曹州自米如龍死後,一直沒有新刺史,政務由長史汪洵兼攝,這麼長時間既不扶正汪洵,又不委派新刺史,大違官場慣例,惹的四方猜測。李師古邀李茂去小松林打獵,用意是在向外人宣佈允李茂假回鄉探親,是對他所立功勞的獎勵,絕非使得什麼調虎離山計,要對李茂下手。外人猜測,李茂既然沒有失去信任,這個節骨眼上回曹州,難道僅僅只是探親那麼簡單?細心人發現,李茂這番回鄉,不僅有青墨、摩岢神通、石空、石雄兄弟隨行,還有一都人馬隨行護送。
這種事說起來也不算違背常理,李茂如今是節度判官,又兼着糾察官,可謂位高權重,隨行有衛士護送,是在情理之中。雖然一都人馬顯得有些多,但想想他現在的處境也就釋然了,他出任糾察官僅僅一個夏天,淄青四大家族就被他得罪了三個,又動了外戚裴家,近期更是把東平縣翻了個底朝天,僅此一項他就把自己置於整個淄青官場的對立面,多少人恨他要他死,多帶些兵馬也無可厚非。
但帶着這麼多人馬,在這個節骨眼上回曹州,仍舊讓人有一種說不清道不明的感覺,李茂此行真的僅僅是探親那麼簡單?
李茂給出的回答是他此番不光是回鄉探親,還是爲岳父蘇振祝壽。李茂是淄青政壇新近升起的一顆明星,做明星就無隱私可言,他的底細早被人扒拉了底朝天。他出身孤窮,二十歲前在深山古寺修行,還俗後雖前成武縣令薛戎來曹州,機緣巧合被於化隆相中,入了軍籍,其人兩面三刀,踩着於化隆和清海軍將士的屍骨往上爬,一步步走到今天。
他出身貧窘,甚至有些來路不明,這樣的身世大戶人家是看不上眼的,無奈只能娶了成武大戶蘇家脾氣暴躁、嫁不出去的女兒爲妻,但即便如此仍舊被蘇家看扁。而今他深得節度使李師古的信賴,做了節度判官,又兼着糾察官,在淄青官場可謂呼風喚雨,所向無敵。衣錦還鄉,在故人面前顯擺一下,在蘇家面前抖抖威風,自也是人之常情。
李茂走了,流言不絕,他一笑了之。
在去曹州前李茂做足了功課,把主持曹州軍政的汪洵、樑成棟兩個人的底細查了個一清二楚。

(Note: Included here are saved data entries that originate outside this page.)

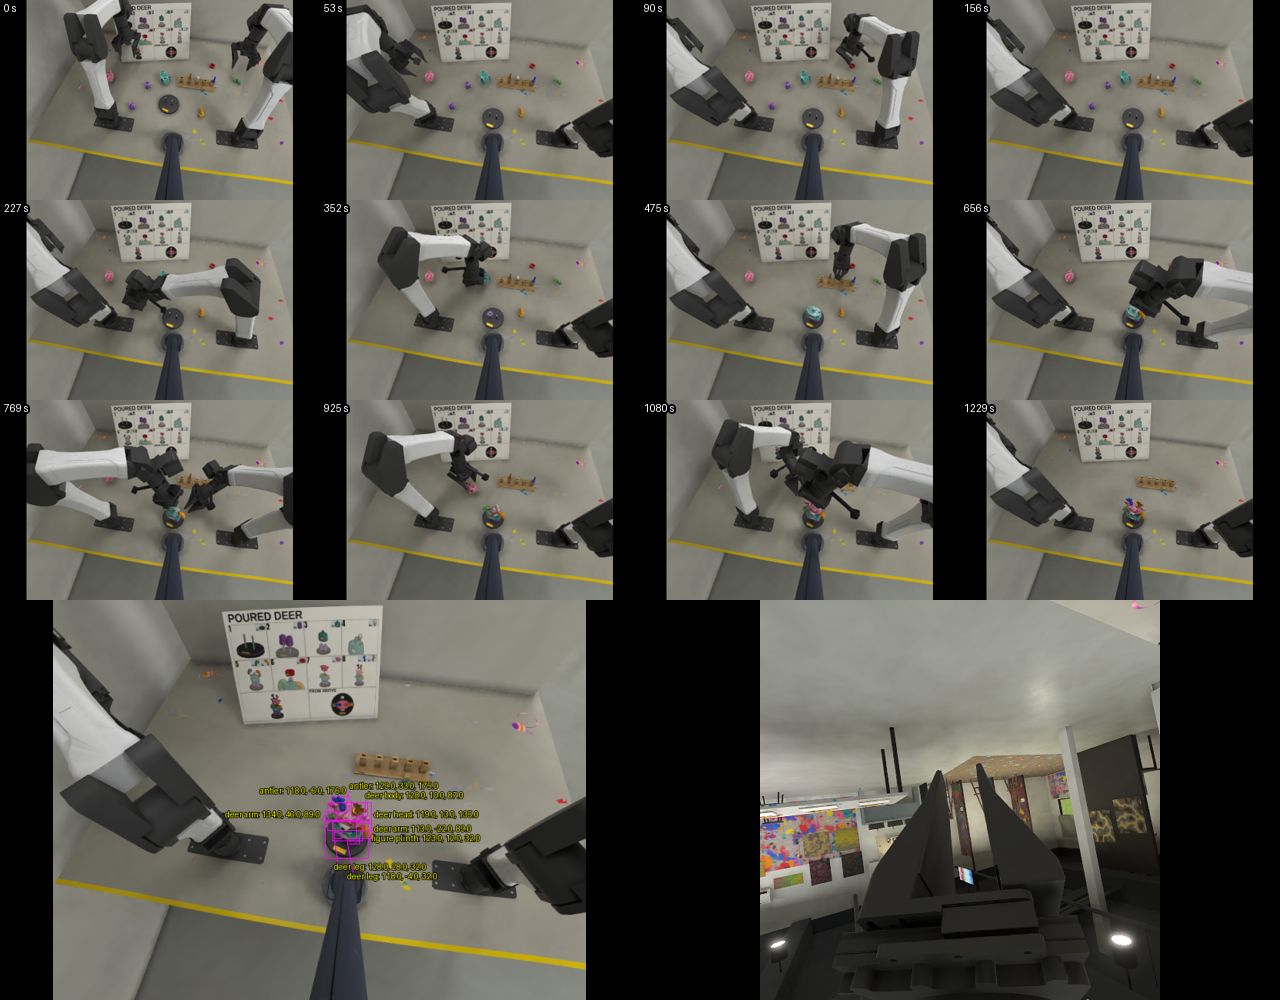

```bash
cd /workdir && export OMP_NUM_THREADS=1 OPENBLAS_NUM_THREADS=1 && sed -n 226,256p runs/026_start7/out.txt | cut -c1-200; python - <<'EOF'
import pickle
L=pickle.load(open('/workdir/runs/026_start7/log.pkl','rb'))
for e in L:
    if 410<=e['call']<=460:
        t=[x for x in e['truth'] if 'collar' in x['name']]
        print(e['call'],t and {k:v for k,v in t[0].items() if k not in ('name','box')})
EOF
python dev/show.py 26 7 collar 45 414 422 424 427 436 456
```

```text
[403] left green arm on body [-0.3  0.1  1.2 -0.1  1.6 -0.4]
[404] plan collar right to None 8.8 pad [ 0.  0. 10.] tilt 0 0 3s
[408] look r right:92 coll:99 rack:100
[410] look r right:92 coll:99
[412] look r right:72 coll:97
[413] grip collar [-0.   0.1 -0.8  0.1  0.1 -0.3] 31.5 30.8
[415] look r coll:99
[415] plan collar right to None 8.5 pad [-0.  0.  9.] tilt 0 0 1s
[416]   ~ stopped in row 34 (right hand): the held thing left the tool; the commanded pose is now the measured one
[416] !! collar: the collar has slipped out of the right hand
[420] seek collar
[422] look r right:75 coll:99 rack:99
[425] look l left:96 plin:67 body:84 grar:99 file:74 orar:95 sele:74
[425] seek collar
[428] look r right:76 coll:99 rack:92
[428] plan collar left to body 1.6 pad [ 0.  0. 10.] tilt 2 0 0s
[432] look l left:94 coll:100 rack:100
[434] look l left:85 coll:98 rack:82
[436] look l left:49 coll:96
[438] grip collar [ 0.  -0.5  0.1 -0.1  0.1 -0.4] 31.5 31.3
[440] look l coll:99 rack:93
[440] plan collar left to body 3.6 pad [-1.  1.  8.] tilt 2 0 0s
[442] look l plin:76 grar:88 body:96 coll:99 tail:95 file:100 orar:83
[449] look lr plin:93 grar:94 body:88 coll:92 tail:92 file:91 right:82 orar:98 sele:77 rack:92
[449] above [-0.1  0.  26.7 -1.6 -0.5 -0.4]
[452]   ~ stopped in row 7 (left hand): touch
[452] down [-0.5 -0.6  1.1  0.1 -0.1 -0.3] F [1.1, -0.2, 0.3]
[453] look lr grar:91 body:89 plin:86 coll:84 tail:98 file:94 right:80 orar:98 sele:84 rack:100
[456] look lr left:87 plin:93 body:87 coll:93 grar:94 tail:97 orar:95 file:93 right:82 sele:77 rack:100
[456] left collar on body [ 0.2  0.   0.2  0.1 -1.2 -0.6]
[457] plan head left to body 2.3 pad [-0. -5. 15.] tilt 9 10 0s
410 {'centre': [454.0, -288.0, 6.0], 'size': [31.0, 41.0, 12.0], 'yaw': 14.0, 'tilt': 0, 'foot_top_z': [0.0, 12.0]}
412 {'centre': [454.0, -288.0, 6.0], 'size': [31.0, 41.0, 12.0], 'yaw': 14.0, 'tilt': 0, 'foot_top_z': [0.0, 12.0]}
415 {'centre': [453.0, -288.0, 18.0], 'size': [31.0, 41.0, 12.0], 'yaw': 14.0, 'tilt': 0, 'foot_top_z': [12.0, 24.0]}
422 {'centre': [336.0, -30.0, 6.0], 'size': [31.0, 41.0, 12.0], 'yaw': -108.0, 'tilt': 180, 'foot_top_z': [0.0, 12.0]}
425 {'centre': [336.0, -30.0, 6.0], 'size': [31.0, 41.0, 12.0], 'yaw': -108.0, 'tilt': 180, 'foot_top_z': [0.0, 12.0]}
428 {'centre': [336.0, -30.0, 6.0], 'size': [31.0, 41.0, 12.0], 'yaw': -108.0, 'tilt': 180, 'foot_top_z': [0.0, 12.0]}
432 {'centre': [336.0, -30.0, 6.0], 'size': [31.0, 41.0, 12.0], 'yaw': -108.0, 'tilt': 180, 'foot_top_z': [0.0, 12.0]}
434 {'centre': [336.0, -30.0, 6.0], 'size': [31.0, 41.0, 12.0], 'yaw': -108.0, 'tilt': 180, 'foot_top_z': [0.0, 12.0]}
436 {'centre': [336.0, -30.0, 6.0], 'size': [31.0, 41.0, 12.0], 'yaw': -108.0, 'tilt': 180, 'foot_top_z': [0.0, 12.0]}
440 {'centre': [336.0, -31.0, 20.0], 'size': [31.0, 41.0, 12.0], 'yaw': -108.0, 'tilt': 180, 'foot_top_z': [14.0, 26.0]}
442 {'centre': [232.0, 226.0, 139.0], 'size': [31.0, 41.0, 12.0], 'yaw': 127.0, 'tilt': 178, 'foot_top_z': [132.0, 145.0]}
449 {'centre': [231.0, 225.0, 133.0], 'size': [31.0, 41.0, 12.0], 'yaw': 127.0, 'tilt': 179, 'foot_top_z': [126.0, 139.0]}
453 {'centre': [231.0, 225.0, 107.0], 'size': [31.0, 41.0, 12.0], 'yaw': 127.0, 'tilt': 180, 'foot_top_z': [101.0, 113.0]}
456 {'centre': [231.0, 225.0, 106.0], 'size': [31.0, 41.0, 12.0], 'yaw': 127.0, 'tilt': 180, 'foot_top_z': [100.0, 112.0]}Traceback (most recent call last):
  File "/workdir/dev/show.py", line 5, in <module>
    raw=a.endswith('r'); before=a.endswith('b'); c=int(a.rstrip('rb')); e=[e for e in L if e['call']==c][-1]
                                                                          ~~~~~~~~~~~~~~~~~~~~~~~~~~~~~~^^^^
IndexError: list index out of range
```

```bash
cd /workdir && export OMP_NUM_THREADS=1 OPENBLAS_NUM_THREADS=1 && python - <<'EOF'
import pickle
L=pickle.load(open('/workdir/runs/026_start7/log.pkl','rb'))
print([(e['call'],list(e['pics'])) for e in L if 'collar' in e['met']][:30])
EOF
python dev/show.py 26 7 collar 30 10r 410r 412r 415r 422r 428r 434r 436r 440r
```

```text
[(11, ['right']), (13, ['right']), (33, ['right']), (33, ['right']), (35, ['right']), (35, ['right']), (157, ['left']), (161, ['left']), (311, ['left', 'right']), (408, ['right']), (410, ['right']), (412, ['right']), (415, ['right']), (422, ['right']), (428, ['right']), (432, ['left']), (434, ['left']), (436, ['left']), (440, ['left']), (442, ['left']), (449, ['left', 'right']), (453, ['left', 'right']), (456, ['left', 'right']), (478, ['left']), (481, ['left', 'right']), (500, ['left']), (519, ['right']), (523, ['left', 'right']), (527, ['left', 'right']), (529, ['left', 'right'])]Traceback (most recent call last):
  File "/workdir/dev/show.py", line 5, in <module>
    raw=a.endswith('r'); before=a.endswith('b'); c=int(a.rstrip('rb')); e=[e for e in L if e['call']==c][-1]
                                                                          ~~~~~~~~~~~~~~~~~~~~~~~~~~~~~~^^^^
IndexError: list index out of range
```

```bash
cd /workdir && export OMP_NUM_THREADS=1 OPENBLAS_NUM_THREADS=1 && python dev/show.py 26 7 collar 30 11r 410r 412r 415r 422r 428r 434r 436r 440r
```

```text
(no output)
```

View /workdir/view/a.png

這是他剛剛養成的職業習慣,也是對某個月夜黑暗記憶的應激反應。
樑成棟沒有什麼特殊之處,不過是個跟銅虎頭有些沾連的普通將領,連外圍都算不上,唯一需要注意的地方是他的兒子新近娶了萊州王家的女兒爲妻,勉強跟青州王家掛上了點邊。青州王家經營着淄青境內最大的四家鹽場,實際控制着淄青的八大鹽商,將食鹽的產、銷緊緊抓在手上,上下游聯動,向淄青鹽鐵院滲透。
鹽不僅是淄青的重要經濟來源,也是李師古對外交往中的重要籌碼,王家憑藉食鹽之利在淄青自成一家,論排名屈居汪家之後,論實力卻是四大家族之首。
原都虞侯嚴紈只是青州王家安插在節度使府的一個耳目,打掉嚴紈對王家有震懾作用,對其實力卻絲毫無損,王家依然是一個龐大的存在。
不過萊州王家只是青州王家的一個旁系別支,代青州王家經營着淄青第三大鹽場爐崖鹽場,論勢力與青州王根本不在一個層面。
至於汪洵,表面上他只是鄆州汪家的一個沒落支脈子孫,實際並不這麼簡單,他不僅有一個在回鶻做王的表兄,還是李師古幼時的玩伴,李師古在做節度使前一直稱他阿兄。李師古十五歲接掌節度使時,汪洵爲鄆州司戶,但此後汪洵的仕途便變得坎坷起來,在州縣兩級徘徊多年,止步於曹州司法參軍,若不是米如龍案發,只怕時至今日依舊如此。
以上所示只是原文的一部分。